Most of the book is devoted to Spencer Chapman's travels in the Himalayas & Tibet, Greenland, and Malaya during WWII. I am always worried when, in books like this, I find rudimentary mistakes. In an incident in Greenland, Spencer Chapman and two others deduced they were close to, but north-west of, a tent they were trying to locate. Moynahan describes how the three of them spread out and then walked in a north-westerly direction!

The major part of Moynahan's book covers what is in Spencer Chapman's "The Jungle is Neutral". Apart from pointing out that in a few details what is in that book is not 100% true(!), Moynahan adds very little to the subject. He comments in places about what locations look like today, which seems totally irrelevant (but he'd obviously like us to know that he's visited them).

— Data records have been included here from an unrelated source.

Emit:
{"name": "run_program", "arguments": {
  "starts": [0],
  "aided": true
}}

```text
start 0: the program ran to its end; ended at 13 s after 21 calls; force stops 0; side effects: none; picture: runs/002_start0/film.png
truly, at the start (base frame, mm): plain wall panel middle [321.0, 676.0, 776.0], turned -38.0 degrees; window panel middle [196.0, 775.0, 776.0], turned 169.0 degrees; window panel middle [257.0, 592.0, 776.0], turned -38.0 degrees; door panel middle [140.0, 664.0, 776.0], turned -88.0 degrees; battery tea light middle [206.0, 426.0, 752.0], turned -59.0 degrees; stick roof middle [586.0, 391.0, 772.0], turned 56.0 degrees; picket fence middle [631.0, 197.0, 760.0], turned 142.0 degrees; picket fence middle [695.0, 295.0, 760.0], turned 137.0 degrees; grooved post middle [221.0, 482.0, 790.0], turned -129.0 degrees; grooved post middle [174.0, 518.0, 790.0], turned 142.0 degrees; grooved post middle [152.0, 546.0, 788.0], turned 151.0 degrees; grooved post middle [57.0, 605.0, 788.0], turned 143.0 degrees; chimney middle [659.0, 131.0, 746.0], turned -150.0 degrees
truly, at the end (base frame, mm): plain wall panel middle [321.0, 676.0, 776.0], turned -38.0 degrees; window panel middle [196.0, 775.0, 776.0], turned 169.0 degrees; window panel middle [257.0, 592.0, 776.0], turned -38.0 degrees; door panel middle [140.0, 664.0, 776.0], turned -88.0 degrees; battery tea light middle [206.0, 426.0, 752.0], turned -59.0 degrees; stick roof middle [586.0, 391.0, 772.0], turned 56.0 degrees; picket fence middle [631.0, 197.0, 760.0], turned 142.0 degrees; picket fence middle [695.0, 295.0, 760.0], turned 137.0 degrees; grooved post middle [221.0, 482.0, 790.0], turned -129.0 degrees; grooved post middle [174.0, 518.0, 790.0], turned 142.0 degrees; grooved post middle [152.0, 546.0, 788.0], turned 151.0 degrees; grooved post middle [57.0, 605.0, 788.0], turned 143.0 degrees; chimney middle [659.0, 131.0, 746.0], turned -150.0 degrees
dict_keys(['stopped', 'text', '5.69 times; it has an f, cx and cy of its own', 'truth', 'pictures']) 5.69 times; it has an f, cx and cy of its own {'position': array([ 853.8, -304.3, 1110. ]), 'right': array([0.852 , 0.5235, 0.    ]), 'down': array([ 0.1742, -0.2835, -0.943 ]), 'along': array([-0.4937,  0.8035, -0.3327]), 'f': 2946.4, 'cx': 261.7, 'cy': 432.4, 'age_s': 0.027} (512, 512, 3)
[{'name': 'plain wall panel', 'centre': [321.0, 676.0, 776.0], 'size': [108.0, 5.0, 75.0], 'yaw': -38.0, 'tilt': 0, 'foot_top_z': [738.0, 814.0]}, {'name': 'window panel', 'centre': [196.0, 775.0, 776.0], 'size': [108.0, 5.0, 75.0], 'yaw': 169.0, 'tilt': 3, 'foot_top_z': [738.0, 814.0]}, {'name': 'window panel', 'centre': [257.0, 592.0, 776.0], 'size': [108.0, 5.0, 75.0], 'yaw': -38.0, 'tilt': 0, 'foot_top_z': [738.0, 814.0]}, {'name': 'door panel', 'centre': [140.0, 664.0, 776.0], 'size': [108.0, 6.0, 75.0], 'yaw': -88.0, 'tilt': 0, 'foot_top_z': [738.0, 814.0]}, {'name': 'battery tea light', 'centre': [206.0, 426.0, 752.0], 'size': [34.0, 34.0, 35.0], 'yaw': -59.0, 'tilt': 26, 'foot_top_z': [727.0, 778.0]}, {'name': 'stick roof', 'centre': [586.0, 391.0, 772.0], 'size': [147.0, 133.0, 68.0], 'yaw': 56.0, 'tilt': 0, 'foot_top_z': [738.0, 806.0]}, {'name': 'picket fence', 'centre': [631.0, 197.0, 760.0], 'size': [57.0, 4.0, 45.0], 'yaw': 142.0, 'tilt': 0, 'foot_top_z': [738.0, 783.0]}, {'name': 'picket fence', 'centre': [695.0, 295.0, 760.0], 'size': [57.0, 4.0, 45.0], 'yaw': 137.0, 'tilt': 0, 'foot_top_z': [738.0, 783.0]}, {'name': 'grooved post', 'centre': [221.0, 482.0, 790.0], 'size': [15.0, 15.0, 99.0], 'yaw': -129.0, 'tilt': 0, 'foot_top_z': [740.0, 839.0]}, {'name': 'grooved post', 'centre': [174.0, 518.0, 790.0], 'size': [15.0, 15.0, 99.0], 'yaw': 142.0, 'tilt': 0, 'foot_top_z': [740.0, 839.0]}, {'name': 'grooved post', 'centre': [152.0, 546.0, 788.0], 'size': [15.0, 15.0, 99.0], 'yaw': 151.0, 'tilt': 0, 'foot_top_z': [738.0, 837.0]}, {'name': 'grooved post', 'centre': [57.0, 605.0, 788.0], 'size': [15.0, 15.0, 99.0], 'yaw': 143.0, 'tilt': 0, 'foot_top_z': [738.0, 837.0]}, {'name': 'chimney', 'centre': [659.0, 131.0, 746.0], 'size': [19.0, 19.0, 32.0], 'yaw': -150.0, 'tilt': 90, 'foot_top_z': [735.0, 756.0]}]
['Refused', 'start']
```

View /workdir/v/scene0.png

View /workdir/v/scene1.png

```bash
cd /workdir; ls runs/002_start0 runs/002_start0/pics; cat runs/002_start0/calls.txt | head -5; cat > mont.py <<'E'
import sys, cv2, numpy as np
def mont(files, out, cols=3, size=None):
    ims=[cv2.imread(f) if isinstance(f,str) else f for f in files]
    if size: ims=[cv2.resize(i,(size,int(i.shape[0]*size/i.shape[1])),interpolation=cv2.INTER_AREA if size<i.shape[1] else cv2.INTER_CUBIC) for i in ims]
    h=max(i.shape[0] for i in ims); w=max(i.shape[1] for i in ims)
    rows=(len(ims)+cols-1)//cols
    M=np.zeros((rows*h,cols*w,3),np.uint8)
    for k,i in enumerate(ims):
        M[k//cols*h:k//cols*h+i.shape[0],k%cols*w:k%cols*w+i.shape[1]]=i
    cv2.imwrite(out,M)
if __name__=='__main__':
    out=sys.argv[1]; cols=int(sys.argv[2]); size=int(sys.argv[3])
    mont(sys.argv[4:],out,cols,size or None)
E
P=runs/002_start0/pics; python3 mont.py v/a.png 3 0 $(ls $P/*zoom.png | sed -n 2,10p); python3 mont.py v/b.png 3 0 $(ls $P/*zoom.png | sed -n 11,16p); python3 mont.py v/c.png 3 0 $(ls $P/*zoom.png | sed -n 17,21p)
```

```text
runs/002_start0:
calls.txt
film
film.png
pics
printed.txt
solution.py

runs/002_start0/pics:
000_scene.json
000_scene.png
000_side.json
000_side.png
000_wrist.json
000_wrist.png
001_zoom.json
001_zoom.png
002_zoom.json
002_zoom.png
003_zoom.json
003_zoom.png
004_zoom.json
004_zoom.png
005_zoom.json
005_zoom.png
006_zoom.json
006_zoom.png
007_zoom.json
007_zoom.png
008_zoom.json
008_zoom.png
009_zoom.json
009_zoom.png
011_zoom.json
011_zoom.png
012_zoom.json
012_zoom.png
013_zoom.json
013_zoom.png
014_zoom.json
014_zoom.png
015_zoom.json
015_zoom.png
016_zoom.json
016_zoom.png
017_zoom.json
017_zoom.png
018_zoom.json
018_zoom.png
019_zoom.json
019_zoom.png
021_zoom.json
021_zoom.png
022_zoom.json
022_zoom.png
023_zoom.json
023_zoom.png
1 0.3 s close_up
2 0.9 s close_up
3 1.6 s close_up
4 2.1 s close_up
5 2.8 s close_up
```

I have just started re-reading "The Jungle is Neutral" and felt insulted by Moynahan's efforts. The maps in Moynahan's book are a straight lift (uncredited) of the originals, and the title of one of the most noteworthy chapters is the same ("The Mad Fortnight") as in Spencer Chapman's own book.

Moynahan's acknowledgement to others is scant, and there are no references. While reading his book I kept thinking that he was just re-telling what's in Spencer Chapman's own books.

Spencer Chapman was a remarkable survivor, and what he did is worth reading about, but do yourself a favour and get hold of his own books: Watkins' Last Expedition (Greenland), Memoirs of a Mountaineer (Tibet & Himalayas), and (especially) The Jungle is Neutral, which in my view read better than this biography.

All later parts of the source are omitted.